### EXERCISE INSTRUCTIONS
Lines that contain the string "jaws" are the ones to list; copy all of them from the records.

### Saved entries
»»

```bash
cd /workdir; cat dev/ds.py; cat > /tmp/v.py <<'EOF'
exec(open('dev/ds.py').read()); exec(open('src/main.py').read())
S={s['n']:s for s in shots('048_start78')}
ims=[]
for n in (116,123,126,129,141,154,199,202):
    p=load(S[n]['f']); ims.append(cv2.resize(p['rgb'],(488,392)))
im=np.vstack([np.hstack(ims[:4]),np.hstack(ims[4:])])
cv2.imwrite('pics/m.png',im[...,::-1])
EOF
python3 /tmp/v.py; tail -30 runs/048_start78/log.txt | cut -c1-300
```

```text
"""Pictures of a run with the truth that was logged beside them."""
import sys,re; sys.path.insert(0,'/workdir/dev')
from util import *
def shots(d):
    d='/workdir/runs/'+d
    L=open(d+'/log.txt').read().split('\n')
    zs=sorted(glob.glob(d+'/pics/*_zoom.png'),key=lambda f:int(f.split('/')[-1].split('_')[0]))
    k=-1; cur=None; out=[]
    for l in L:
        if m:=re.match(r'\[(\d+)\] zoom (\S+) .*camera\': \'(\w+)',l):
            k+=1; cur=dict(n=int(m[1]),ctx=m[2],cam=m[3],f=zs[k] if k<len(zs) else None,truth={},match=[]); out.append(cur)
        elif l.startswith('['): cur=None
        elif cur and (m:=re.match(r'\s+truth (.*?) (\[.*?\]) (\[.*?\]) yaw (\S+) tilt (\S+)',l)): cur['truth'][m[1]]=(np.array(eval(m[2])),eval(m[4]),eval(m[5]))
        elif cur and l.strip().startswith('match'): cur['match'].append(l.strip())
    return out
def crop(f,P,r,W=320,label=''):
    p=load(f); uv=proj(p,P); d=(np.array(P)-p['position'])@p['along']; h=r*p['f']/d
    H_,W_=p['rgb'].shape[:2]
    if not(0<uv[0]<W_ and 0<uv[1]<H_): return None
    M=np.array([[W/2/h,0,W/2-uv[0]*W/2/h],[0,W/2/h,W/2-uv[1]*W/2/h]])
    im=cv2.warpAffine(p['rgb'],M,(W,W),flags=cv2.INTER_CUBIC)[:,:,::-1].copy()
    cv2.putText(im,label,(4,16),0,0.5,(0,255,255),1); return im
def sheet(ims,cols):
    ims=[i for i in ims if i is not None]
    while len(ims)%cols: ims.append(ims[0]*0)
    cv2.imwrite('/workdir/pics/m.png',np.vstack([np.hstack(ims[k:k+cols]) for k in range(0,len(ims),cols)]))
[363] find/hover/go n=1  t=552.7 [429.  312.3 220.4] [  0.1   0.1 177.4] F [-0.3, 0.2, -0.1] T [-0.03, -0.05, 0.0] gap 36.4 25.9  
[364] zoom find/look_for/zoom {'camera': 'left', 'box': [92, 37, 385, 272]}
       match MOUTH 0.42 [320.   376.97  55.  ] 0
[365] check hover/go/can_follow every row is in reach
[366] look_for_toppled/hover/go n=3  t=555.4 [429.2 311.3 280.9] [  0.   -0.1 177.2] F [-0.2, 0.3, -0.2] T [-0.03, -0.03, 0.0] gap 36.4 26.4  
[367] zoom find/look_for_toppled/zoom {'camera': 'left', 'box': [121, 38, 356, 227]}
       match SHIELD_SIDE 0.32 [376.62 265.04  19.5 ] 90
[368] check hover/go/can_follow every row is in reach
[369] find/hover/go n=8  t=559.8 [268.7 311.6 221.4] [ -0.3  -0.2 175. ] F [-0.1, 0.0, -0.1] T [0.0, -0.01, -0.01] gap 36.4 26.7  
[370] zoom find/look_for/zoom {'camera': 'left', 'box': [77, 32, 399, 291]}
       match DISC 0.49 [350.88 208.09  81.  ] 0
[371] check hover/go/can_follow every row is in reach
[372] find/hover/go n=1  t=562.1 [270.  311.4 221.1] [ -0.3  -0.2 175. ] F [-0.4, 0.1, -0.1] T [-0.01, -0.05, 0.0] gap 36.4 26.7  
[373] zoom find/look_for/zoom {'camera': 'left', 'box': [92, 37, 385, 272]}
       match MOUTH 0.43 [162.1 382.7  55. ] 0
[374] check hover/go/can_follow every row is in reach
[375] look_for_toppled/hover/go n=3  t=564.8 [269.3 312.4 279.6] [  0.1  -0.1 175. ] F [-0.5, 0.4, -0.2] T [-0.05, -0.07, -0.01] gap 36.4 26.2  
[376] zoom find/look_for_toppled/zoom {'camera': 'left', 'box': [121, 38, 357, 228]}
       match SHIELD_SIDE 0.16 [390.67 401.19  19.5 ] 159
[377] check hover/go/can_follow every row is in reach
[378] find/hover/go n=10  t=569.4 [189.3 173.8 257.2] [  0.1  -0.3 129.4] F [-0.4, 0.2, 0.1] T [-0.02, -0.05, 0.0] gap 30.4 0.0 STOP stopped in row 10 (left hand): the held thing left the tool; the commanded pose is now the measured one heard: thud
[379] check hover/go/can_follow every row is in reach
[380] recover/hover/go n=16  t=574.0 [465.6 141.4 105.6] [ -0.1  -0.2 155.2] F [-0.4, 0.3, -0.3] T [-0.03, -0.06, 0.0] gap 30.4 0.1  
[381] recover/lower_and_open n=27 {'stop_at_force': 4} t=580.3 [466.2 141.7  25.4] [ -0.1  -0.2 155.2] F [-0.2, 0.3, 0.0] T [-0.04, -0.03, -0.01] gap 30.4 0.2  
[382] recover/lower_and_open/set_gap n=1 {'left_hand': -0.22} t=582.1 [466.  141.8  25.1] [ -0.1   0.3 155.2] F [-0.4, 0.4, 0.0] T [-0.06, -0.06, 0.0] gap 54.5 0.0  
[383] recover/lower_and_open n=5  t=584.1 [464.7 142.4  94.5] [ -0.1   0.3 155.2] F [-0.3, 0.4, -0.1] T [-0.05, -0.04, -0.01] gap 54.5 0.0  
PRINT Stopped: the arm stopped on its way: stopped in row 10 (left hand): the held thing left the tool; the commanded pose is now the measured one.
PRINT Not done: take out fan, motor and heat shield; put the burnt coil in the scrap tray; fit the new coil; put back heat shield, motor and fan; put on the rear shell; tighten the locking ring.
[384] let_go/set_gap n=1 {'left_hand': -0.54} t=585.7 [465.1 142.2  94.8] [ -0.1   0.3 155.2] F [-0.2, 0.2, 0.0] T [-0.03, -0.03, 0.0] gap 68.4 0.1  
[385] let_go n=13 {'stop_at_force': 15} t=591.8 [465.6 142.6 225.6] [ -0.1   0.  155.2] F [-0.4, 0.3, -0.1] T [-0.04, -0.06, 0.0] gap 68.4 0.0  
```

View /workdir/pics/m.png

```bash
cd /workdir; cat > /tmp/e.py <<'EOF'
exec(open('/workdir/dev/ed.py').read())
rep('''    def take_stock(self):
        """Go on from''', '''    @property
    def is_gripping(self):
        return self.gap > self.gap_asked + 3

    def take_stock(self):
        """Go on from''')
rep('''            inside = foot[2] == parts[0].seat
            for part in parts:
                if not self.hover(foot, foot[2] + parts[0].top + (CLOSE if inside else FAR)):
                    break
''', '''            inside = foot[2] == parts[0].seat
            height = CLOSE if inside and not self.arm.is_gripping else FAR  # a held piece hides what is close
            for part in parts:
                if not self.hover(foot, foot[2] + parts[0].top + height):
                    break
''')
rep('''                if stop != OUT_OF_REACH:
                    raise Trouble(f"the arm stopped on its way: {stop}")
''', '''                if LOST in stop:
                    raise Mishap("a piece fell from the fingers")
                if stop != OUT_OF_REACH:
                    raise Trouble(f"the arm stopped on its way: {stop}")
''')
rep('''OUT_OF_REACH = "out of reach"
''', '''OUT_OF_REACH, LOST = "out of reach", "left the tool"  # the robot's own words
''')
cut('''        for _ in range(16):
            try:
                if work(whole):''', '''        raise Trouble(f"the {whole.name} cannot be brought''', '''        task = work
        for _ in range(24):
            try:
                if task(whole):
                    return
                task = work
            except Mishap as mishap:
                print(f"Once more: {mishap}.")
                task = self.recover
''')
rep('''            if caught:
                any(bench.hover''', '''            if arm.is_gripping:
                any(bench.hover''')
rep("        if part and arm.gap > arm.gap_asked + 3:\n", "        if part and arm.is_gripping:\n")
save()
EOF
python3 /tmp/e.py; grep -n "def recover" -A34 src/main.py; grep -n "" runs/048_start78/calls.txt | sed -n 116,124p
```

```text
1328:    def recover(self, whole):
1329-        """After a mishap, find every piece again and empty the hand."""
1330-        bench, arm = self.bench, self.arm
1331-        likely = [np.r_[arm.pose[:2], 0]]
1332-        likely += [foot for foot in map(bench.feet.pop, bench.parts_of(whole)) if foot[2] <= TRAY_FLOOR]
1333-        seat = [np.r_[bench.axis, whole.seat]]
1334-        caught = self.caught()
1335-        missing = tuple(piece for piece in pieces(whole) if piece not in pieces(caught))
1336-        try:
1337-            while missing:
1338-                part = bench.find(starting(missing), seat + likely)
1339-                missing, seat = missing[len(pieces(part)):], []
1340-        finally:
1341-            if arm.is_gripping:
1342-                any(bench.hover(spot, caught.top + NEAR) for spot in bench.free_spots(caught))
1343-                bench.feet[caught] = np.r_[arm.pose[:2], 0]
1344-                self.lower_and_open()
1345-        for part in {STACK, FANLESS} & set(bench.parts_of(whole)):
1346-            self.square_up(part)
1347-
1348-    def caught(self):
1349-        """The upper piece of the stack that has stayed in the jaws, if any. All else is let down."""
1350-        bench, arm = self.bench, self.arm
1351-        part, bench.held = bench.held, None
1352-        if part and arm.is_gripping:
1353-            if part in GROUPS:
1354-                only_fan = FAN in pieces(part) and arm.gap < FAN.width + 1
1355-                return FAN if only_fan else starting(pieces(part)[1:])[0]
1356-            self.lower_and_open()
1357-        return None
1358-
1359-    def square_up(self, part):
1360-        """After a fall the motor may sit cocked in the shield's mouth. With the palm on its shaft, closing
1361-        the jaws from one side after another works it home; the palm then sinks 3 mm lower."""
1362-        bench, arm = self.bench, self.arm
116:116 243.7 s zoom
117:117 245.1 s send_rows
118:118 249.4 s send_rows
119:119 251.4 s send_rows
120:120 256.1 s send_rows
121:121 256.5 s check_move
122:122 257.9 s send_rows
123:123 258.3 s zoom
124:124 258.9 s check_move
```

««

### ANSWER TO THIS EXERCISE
1349-        """The upper piece of the stack that has stayed in the jaws, if any. All else is let down."""
1361-        the jaws from one side after another works it home; the palm then sinks 3 mm lower."""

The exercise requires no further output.